Subject: Re: Package update disaster
To: Todd Vierling <tv@duh.org>
From: Frederick Bruckman <fredb@immanent.net>
List: tech-pkg
Date: 10/09/2004 14:02:42
In article <Pine.NEB.4.61.0410091306240.6645@server.duh.org>,
	tv@duh.org (Todd Vierling) writes:
> On Sat, 9 Oct 2004, Thor Lancelot Simon wrote:
> 
>> I think it would make sense to be a little more careful about recording
>> higher dependency versions than necessary in Makefiles, but also to record
>> the dependency in the *built binary package* as the actual version linked
>> with, or higher, not the dependency version given in the Makefile.
> 
> That's actually the point of @blddep, which already exists in +CONTENTS, but
> I don't think it is used to this extent just yet.  (It currently lists an
> explicit version, not a dewey, and is not enforced.)

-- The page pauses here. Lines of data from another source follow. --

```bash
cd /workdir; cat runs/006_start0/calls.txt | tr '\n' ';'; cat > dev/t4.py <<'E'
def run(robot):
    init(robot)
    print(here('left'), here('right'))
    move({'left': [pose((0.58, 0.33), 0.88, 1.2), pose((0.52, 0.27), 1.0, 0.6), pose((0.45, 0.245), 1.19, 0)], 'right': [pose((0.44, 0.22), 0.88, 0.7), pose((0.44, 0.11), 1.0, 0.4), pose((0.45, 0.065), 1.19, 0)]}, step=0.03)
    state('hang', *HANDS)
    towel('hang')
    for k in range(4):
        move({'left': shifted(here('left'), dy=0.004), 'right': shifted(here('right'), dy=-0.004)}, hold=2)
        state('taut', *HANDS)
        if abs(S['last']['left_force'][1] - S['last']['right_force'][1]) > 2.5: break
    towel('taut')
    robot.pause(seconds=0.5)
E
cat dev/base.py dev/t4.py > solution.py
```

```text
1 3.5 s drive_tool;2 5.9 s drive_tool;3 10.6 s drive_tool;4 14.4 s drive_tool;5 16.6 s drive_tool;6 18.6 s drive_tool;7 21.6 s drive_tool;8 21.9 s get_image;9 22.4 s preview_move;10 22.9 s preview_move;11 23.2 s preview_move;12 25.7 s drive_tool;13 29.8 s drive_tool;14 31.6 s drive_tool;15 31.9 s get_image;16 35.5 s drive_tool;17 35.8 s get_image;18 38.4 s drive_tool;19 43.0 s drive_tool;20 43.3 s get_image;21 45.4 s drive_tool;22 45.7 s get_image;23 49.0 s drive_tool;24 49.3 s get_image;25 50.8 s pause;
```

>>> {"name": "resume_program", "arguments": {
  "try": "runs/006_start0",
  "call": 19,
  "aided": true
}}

I seem to recall arguing for that before we were doing PKGREVISION bumps
for ABI changes in dependencies.  My idea was, that if a user complained
of a missing library, we could ask him the output of (what is now)
"pkg_info -N" and figure out what went wrong.  I expected we would direct
the user to update a dependency manually, and also crank the dependency
in the package.

I do not think "pkg_add" should "enforce" @blddep, for the reason I just
posted in a parallel response to Thor's post.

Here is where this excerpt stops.